Знал ли Гоголь русский народ, как знал Гиляровский закоулки, лавки и кабаки Москвы? Скорее, нет, чем да, но в своём мире грёз и фантазий он знал о нас что-то такое, что делало и до сих пор делает его грёзы и фантазии потрясающей проекцией российский реальности. Причём реальности сегодняшней, рубежа третьего тысячелетия, в то время как произведения бытописателей «натуральной школы» xix века прочно ушли в культурный архив.
Трижды прав Валерий Брюсов, утверждавший: «Мир Гоголя ничем не напоминает прозаический стиль жизни». Вот на стене висит картина, где изображена нимфа с такими большими грудями, «каких читатель никогда не видывал», вот слуга Павла Ивановича, что подобно планете имел «свою атмосферу» и стоило ему войти в необжитое помещение, и сразу начинало казаться, что здесь давно жили люди. Вот «шаровары величиной с Чёрное море», и конечно же та самая редкая птица, которая долетит до середины Днепра, хотя птицы с лёгкостью перелетают целый океан. «Утверждать, что Гоголь был фантаст, что, несмотря на все свои порывания к точному воспроизведению действительности, он всегда оставался мечтателем, что и в жизни он увлекался иллюзиями, — пишет Брюсов, — не значит унижать Гоголя. Опровергая школьное мнение, будто Гоголь был последовательный реалист, я не тень бросал на Гоголя, но только пытался осветить его образ с иной стороны».
«Гоголь все явления и предметы рассматривал не в их действительности, но в их пределе» — так формулирует особенности его стиля В. Розанов. «Конечно, — продолжает он, — Россия времён Гоголя не была населена теми маниаками, теми чудовищами и теми ангелами красоты, которые выступают перед нами из его повестей. Тогда жили такие же люди, как теперь, в которых смешное соединялось с благородным, красота с безобразием, героизм с ничтожеством».
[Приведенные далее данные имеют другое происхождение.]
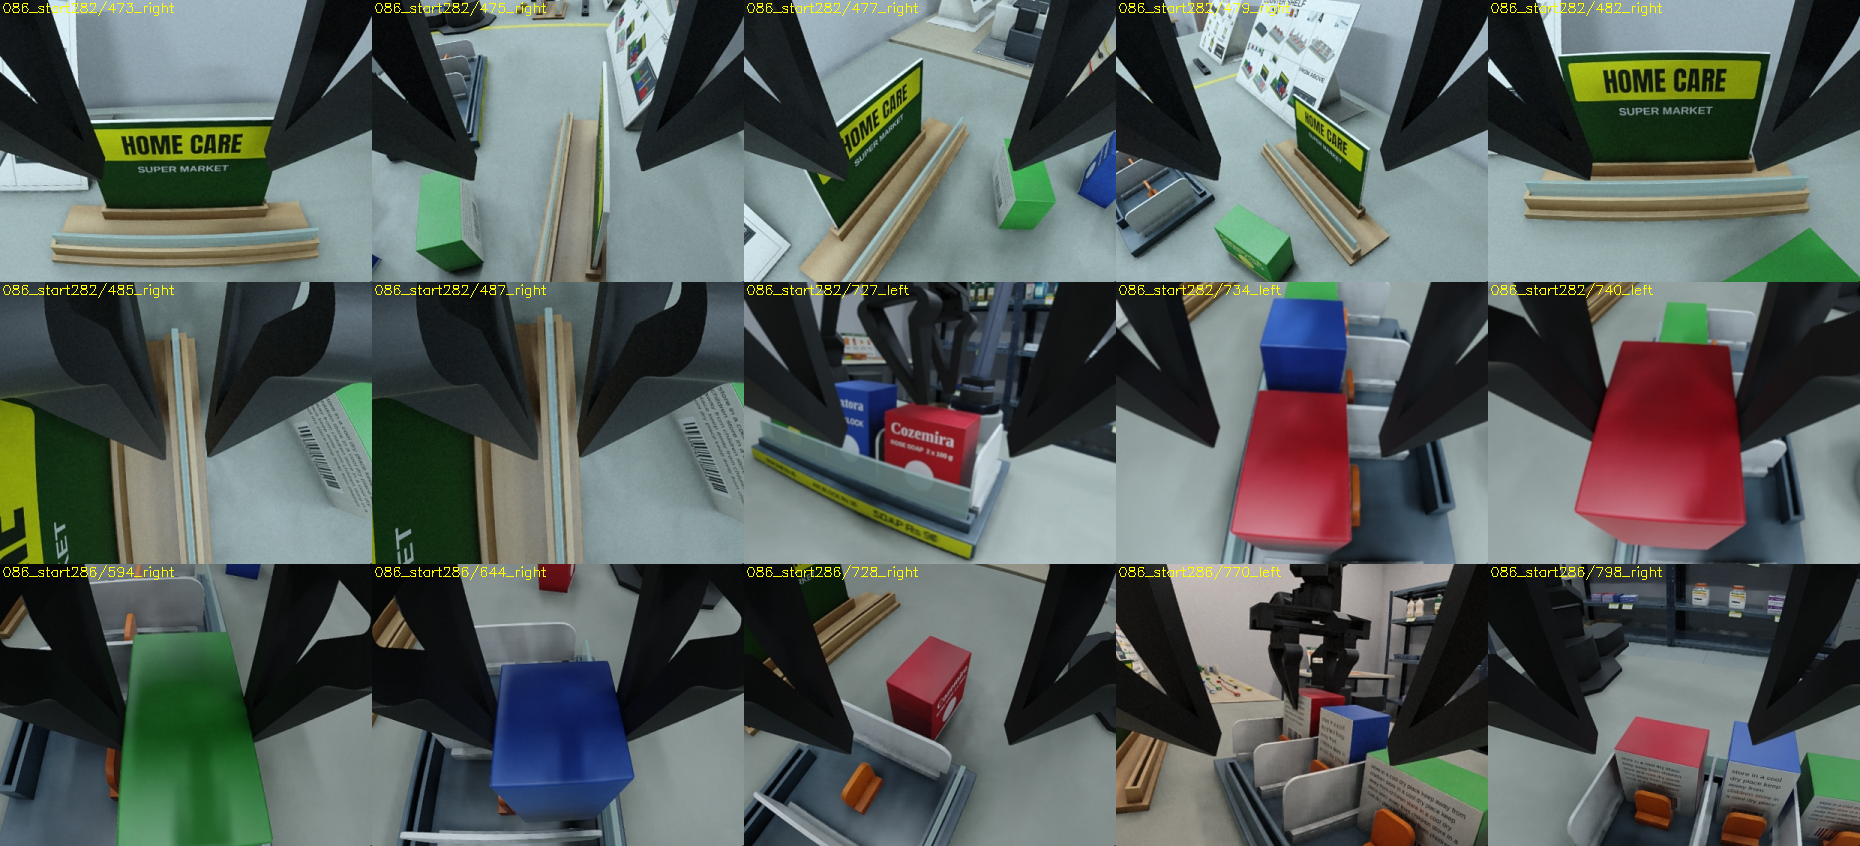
Мережковский подчёркивал, что серенькая русская жизнь 30-х годов обратилась под пером Гоголя в такой апофеоз пошлости, равного которому не может представить миру ни одна эпоха всемирной истории. Когда в городе узнают, что Чичиков скупал мёртвые души, чиновники начинают судить и рядить о нём, и толки их тотчас доходят до последних границ вероятного. Одни говорят, что Чичиков — делатель фальшивых ассигнаций. Другие — что он хотел увезти губернаторскую дочку. Третьи — что он капитан Копейкин. «А из числа многих, в своём роде, сметливых предположений было, наконец, одно, — странно даже и сказать, — что не есть ли Чичиков переодетый Наполеон».
В другом городе появление гоголевского героя производит путаницу почти революционную.... Скандалы, соблазны и всё так замешалось и сплелось вместе с историей Чичикова, с мёртвыми душами, что никоим образом нельзя было понять, которое из этих дел было главнейшая чепуха... В одной части губернии оказался голод... В другой части губернии расшевелились раскольники. Кто-то пропустил между ними, что народился антихрист, который и мёртвым не даёт покоя, скупая какие-то мёртвые души. Каялись и грешили и, под видом изловить антихриста, укокошили неантихристов... В другом месте мужики взбунтовались»...
Поистине нужно быть русским человеком, всегда готовым в жизни ко всему и привыкшим всему (особенно плохому) верить, чтобы признать эту удивительную революцию, вызванную похождениями Чичикова, за реализм. А ведь вся эта история едва ли менее невероятна, чем то, что нос майора Ковалева стал самостоятельно разъезжать по Петербургу в мундире с золотом.
Мифосимволическое начало, в котором бытовое ничем не отделено от фантастического, диалектика невозможного и возможного органична и гениально правдоподобна, благодаря формуле гротеска — такое начало характерно именно для фольклора, основным носителем которого в каждую конкретную эпоху является самое старшее поколение. Вспоминаются слова моей бабушки, родом ещё из xix века, которая, достигнув в светлом уме и твёрдой памяти 90 лет, ничему из вновь открытого наукой или придуманного советской фантастикой не удивлялась, а только говорила важно: «Всё может быть». Это великое мифопоэтическое фольклорное «Всё может быть» ярче всех в русской классике воплотил Гоголь, и оттого он значительно более по-русски народен, чем целый сонм бытописателей.